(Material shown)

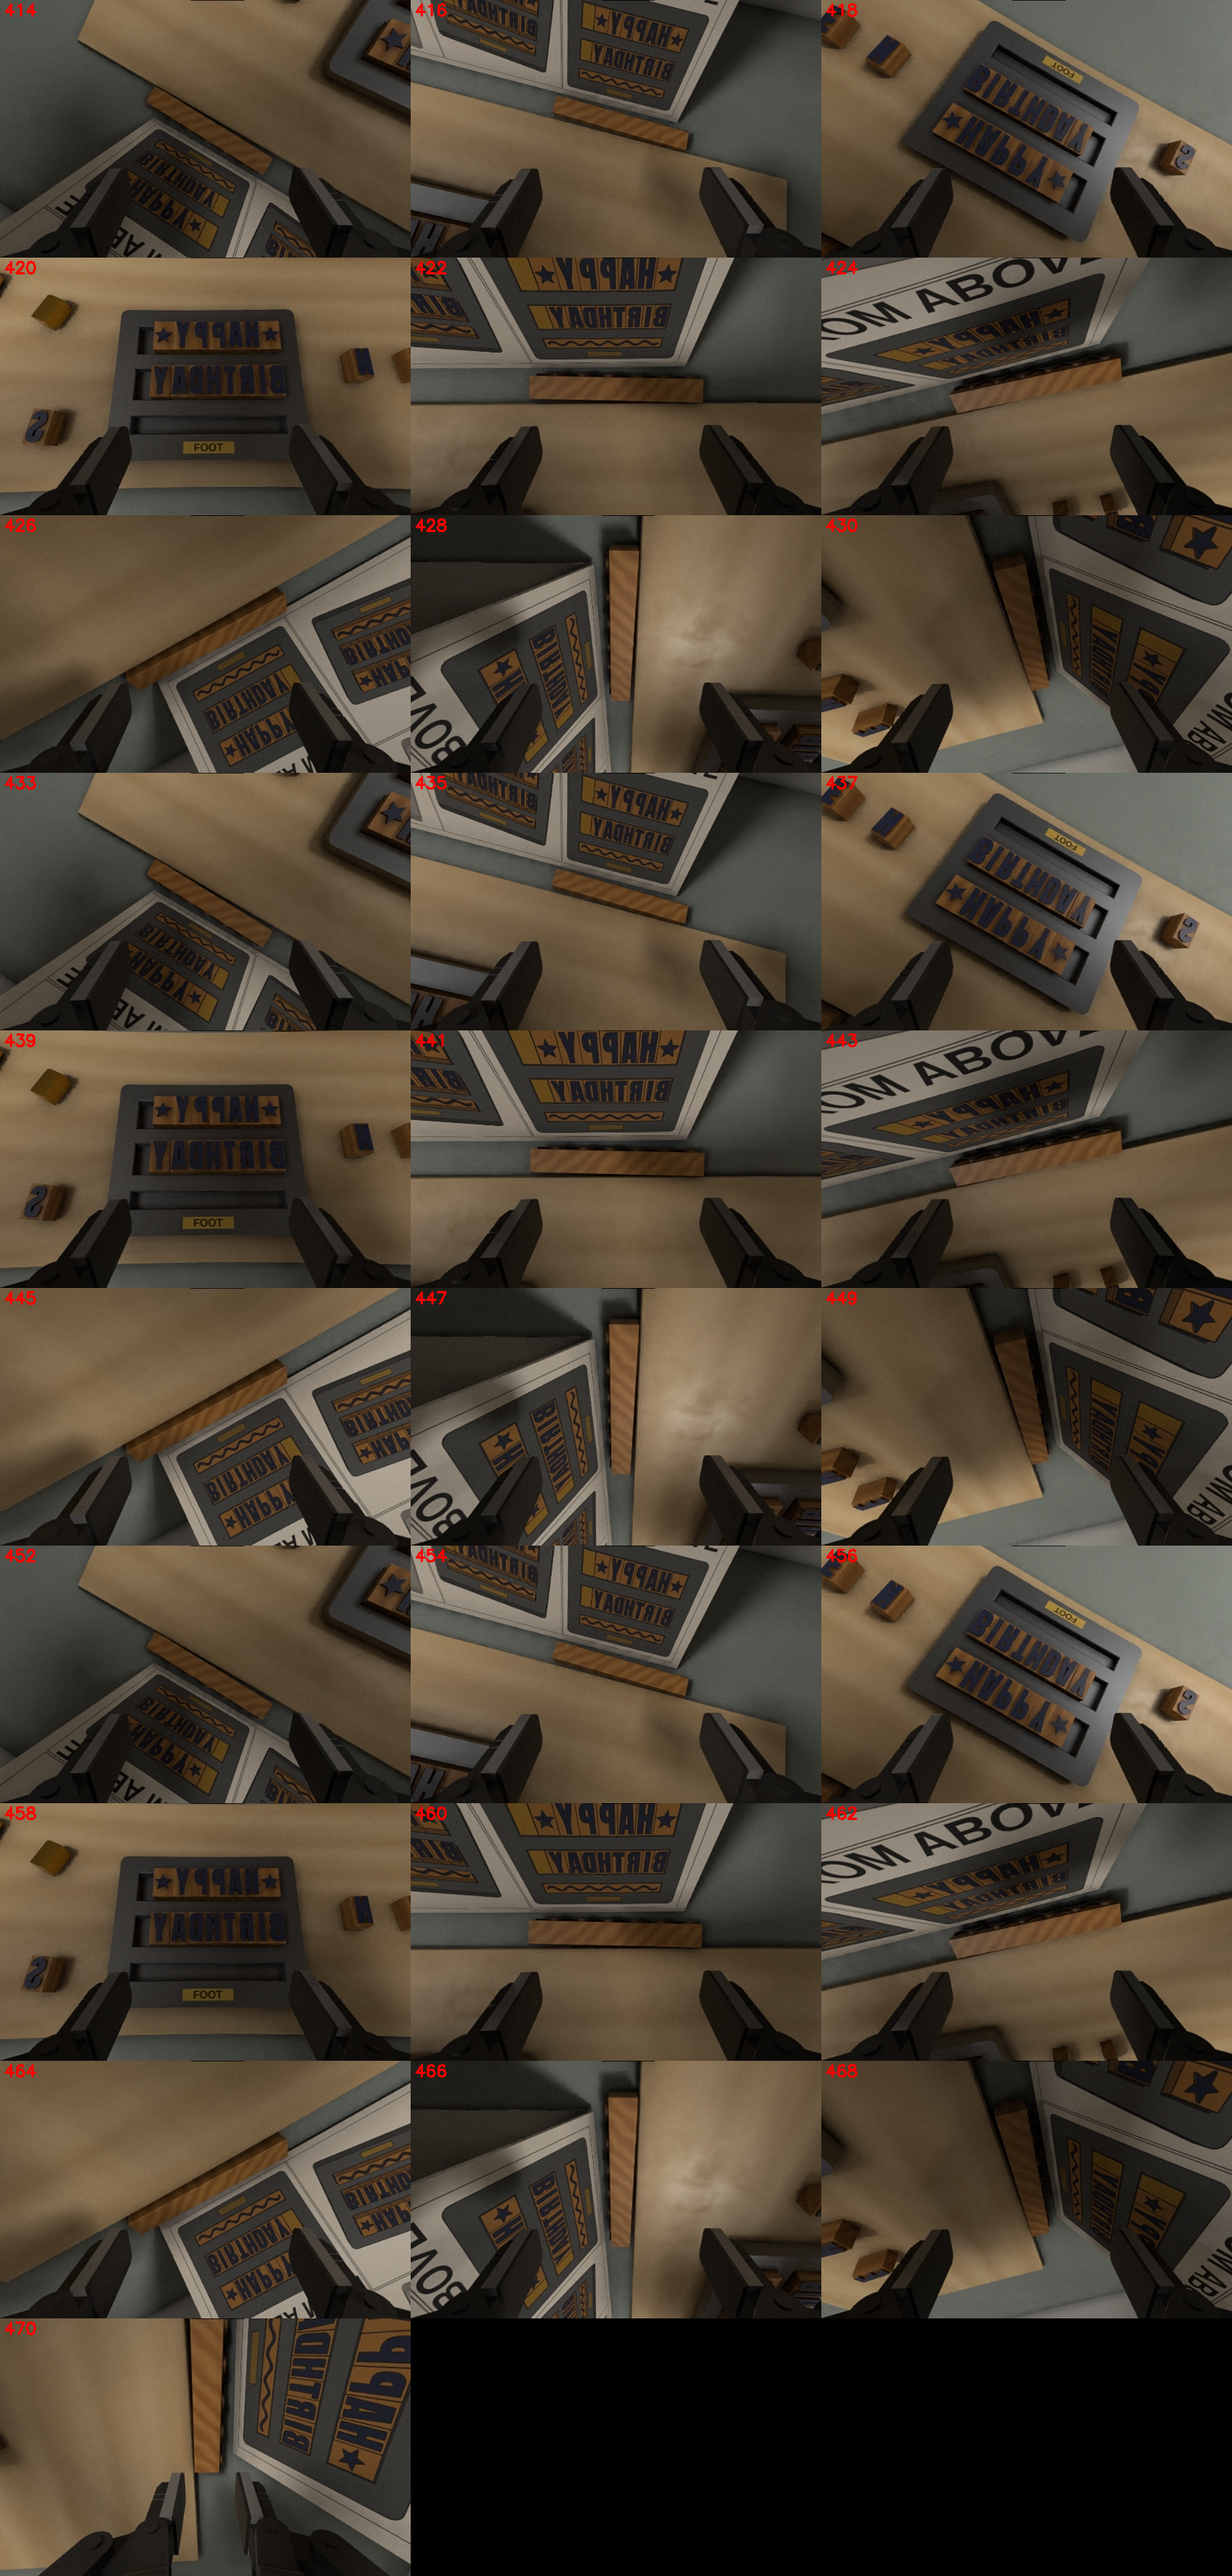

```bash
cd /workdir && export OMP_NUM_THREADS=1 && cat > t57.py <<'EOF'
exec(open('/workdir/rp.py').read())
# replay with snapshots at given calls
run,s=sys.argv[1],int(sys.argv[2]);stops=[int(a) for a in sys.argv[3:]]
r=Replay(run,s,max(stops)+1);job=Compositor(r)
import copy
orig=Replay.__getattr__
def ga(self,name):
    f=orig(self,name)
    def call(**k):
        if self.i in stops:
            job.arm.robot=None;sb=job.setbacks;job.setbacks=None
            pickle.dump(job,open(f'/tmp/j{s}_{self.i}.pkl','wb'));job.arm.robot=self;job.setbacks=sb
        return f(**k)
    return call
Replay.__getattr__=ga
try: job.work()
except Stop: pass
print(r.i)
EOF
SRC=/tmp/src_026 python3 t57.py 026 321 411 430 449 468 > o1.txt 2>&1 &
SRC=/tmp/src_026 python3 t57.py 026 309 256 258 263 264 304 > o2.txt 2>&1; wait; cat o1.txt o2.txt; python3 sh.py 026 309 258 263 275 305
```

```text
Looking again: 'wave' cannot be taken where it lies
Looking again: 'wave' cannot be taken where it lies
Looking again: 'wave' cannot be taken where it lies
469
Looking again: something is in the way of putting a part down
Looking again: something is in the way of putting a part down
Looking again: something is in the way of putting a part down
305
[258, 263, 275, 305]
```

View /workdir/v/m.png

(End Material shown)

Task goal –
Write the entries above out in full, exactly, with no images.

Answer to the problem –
```bash
cd /workdir && export OMP_NUM_THREADS=1 && cat > t57.py <<'EOF'
exec(open('/workdir/rp.py').read())
# replay with snapshots at given calls
run,s=sys.argv[1],int(sys.argv[2]);stops=[int(a) for a in sys.argv[3:]]
r=Replay(run,s,max(stops)+1);job=Compositor(r)
import copy
orig=Replay.__getattr__
def ga(self,name):
    f=orig(self,name)
    def call(**k):
        if self.i in stops:
            job.arm.robot=None;sb=job.setbacks;job.setbacks=None
            pickle.dump(job,open(f'/tmp/j{s}_{self.i}.pkl','wb'));job.arm.robot=self;job.setbacks=sb
        return f(**k)
    return call
Replay.__getattr__=ga
try: job.work()
except Stop: pass
print(r.i)
EOF
SRC=/tmp/src_026 python3 t57.py 026 321 411 430 449 468 > o1.txt 2>&1 &
SRC=/tmp/src_026 python3 t57.py 026 309 256 258 263 264 304 > o2.txt 2>&1; wait; cat o1.txt o2.txt; python3 sh.py 026 309 258 263 275 305
```

```text
Looking again: 'wave' cannot be taken where it lies
Looking again: 'wave' cannot be taken where it lies
Looking again: 'wave' cannot be taken where it lies
469
Looking again: something is in the way of putting a part down
Looking again: something is in the way of putting a part down
Looking again: something is in the way of putting a part down
305
[258, 263, 275, 305]
```

View /workdir/v/m.png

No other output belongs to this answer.